Certainly, he'd had dreams; though modest by most people's standards, he'd wanted friends and comfort but mainly to be understood. He married believing that in time his wife would be that one person who'd know him, that one special person who'd love him without reservation. Instead, he didn't think she knew him at all, not the person he wanted her to see. She focused on his failings and limitations, which were plentiful to be sure, but he believed that a husband and wife should understand each other on a deeper level, one where they understood

how the other wished to seem. He knew it was illogical and improbable, but that never stopped him from wishing...not until the day she finally gave up on him and left.

After she left he fell into fantasies; nothing extreme, he was far to prosaic to dream of Hawaii and hoola girls. His dreams tended to be with life; with the things, most people did normally. He created life in a vacuum as avoidance. In the vacuum, he couldn't get hurt.

He remembered a series of seemingly pointless, related dreams he'd had intermittently: He was a clown named Bonko, whose life, despite his profession, seemed to mirror his own. Bonko's regression too seemed to follow his downward spiral; suffering from self-knowledge, Bonko's descent was aided by drink and pills. At least he'd never followed that path, David never drank, never did anything the least bit out of character, but he knew he was a clown, that much he knew.

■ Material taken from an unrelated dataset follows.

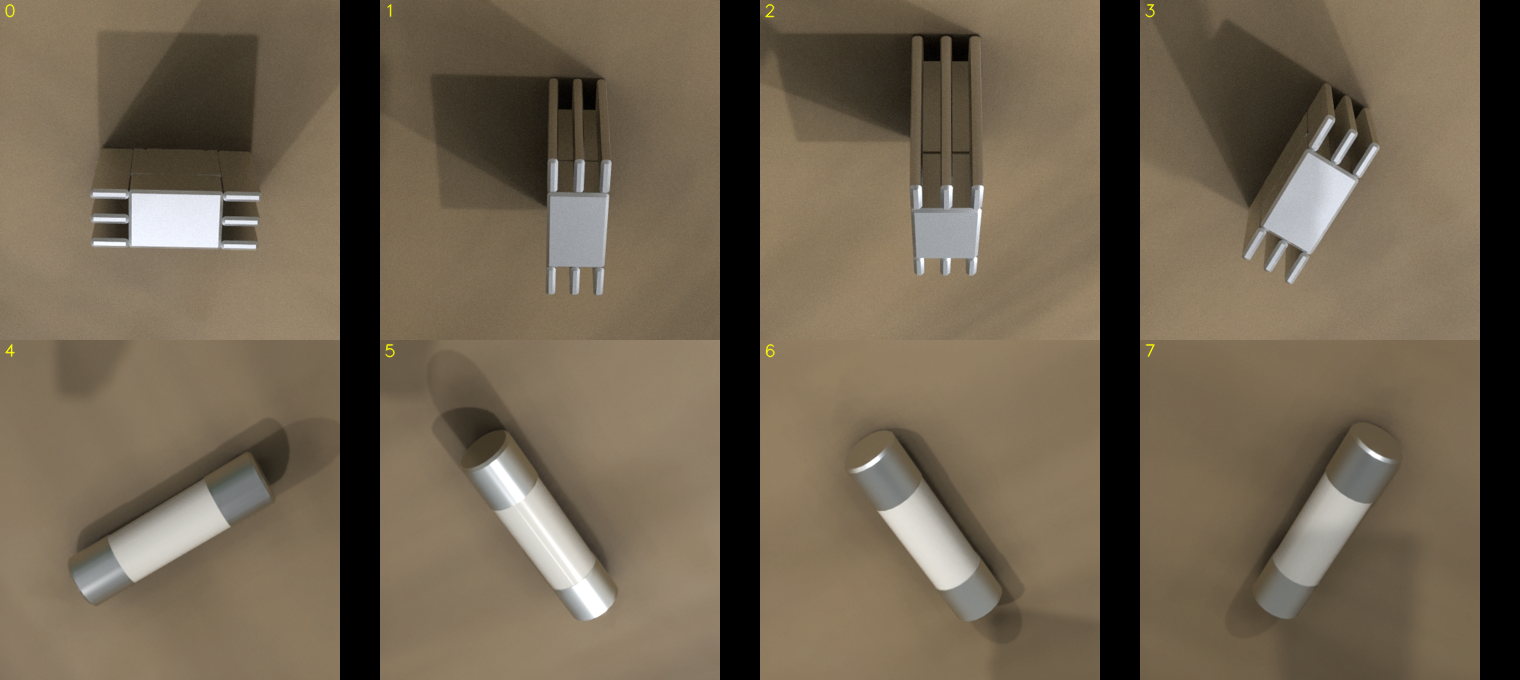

"The Hollow Men" he thought again, feeling opaque, oblique, and undefined. He chuckled ironically for he now understood the poem, its empty message, and vain hope.

Would his life have been different had he understood the poem in his youth? He doubted it, but held on to the belief momentarily.

"Where is my prickly pear now?" he asked himself, looking up into the mirror, "Not that I'd dance around it at this age," he scoffed incredulously.

False Gods were all he'd ever known, all he'd ever believed. But as he grew old, the prickly pears had faded and a real God had never materialized. He wished for one more false idol, but he knew life had taken care of that.

He thought of other literary pieces he'd ignored in his youth, and settled upon the myth of Icarus. He closed his eyes again and thought hard, he could see the

young man with his father Daedalus, flying in the sky, soaring to high, and

falling into the sea. He could feel that water rushing into his lungs, he gasped for breath, opened his eyes, and stared into the mirror...only him looked back.

He looked down and saw something white on the floor, a feather? He stooped down and touched it; he laughed, "Just a piece of tissue paper," but for a moment he'd believed.

He recited;

We are the hollow men
We are the stuffed men
Leaning together
Headpiece filled with straw. Alas! *

He laughed again, proud of his own continuing irony, "Mistah Kurtz, have yourself a penny," he continued, pleased with his wit.

He looked once again into the mirror: blank stare and empty thoughts, a man drowning in the Icarian Sea.

In a movie version the distinguished actor James Earl Jones would read the final lines from Eliot's poem as the camera faded to black on the staring David...

This is the way the world ends
This is the way the world ends
This is the way the world ends
Not with a bang but a whimper.*

And then everything turns black....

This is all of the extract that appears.